Updated Tue. Apr. 25 2006 11:29 PM ET
CTV.ca News Staff
The Bank of Canada boosted its trend-setting overnight rate by a quarter of a percentage point to four per cent on Tuesday.
The latest hike will impact the prime interest rate charged by commercial banks, affecting variable mortgage rates, as well as the cost of car loans and lines of credit.
This marks the sixth consecutive rate increase by the Bank of Canada since last summer -- when it was 2.5 per cent -- and some are wondering how many more rate hikes could be on the way.
In its statement today, central bankers said 'some modest further increase in the policy interest rate may be required to keep aggregate supply and demand in balance and inflation on target over the medium term.'
The Bank of Canada said the global economy is strong. 'At the same time, global competition and the past appreciation of the Canadian dollar continue to pose challenges for a number of sectors of the economy.'
Meanwhile, the core inflation rate appears to be staying within the central bank's target band of one to three per cent. Data released last week shows core inflation held steady at 1.7 per cent in March.
Canada's annual inflation rate remained unchanged at 2.2 per cent in March as higher gasoline prices were offset by lower prices for computer gear and clothing.
'Against this backdrop, the Bank decided to raise its target for the overnight rate,' said central bankers.
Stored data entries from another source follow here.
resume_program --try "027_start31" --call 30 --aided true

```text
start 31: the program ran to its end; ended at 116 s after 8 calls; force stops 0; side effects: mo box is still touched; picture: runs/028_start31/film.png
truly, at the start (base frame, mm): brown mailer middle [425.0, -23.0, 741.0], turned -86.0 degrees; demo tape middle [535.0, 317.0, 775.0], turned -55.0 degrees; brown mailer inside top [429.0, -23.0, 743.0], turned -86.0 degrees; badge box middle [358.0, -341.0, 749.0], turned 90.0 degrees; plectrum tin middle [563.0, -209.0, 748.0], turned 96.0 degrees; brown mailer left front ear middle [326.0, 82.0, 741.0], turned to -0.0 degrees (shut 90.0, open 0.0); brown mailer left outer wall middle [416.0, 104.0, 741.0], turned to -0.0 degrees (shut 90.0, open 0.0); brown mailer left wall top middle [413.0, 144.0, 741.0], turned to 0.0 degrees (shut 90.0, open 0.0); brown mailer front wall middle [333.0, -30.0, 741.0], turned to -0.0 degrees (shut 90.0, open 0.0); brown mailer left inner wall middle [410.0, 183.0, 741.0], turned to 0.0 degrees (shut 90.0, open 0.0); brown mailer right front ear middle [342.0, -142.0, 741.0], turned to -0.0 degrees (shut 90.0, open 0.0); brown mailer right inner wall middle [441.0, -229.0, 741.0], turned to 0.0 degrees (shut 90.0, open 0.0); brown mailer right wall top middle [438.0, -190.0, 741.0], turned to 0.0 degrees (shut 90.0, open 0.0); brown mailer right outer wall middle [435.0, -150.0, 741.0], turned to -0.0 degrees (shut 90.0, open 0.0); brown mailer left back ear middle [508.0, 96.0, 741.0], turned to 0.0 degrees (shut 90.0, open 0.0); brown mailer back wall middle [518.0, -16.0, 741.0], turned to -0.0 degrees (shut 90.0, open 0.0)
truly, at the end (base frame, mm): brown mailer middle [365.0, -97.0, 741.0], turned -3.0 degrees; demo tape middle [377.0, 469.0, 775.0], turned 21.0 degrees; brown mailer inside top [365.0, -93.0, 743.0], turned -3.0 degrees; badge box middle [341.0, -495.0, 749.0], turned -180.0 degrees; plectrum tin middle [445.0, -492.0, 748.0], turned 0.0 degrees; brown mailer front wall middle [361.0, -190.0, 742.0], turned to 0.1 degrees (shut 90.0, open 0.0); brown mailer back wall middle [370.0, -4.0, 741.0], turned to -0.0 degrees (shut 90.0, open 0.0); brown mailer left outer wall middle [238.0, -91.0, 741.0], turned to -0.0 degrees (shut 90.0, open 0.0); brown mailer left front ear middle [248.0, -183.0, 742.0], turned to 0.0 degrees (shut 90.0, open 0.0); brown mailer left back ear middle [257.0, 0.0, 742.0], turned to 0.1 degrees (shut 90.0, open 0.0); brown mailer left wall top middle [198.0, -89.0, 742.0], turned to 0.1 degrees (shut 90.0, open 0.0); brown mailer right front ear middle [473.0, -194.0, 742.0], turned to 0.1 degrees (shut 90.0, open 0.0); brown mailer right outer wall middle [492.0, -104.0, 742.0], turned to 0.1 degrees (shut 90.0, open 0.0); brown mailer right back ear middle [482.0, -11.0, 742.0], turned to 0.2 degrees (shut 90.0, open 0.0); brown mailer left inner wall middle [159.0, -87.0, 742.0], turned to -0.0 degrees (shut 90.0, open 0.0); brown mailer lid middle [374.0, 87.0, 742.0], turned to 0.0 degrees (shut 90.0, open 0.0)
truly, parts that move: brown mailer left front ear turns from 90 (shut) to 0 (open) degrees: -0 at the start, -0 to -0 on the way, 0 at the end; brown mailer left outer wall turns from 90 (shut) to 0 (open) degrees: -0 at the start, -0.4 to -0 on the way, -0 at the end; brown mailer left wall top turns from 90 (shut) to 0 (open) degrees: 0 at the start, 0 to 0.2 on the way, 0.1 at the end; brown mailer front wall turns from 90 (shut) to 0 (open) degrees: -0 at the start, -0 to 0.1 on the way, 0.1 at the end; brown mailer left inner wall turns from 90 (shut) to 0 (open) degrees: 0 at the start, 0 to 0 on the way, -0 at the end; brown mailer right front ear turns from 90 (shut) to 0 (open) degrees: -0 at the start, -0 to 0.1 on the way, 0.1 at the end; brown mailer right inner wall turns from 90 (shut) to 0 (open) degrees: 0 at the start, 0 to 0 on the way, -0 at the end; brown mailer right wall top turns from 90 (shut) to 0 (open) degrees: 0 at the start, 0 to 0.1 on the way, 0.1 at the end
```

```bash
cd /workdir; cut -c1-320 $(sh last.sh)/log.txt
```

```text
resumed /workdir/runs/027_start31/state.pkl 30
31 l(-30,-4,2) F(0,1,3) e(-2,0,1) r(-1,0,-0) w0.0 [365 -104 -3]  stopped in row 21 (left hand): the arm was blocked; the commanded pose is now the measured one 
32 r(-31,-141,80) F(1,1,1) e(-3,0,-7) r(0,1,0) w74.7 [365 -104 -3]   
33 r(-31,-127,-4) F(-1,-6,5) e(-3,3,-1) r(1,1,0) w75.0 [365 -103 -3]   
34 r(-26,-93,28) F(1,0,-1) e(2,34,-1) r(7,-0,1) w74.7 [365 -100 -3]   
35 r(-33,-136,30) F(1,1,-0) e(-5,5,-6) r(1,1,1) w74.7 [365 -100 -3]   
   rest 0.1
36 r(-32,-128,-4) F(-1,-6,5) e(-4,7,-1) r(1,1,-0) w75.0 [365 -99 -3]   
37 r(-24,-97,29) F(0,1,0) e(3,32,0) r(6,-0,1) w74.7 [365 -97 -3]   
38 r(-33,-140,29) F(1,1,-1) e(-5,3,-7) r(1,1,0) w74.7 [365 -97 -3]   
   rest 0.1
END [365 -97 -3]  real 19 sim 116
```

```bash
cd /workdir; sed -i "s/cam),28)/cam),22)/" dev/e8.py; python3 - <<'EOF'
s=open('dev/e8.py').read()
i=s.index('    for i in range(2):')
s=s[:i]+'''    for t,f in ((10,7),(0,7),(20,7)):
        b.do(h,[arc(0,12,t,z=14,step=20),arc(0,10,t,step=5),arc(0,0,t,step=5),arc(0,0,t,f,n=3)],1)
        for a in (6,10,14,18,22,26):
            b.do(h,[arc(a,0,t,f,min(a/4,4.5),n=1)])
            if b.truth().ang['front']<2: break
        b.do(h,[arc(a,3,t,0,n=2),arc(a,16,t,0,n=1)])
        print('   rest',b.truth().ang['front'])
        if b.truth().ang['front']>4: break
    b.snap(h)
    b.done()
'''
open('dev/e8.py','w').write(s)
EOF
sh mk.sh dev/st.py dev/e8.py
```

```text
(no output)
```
CTV's business editor Linda Sims said this probably means at least one rate hike is likely on the way. However, the rate is still quite low, compared to historic levels.
'We have got good job growth and decent economic growth in this country," Sims told CTV Newsnet.
"It will not put much of a crimp on the economy, including the housing market, going forward."
The next announcement on the overnight rate is scheduled for May 24.
Looking forward, the Bank of Canada predicts the Canadian economy will grow by 3.1 per cent in 2006, 3.0 per cent in 2007, and 2.9 per cent in 2008.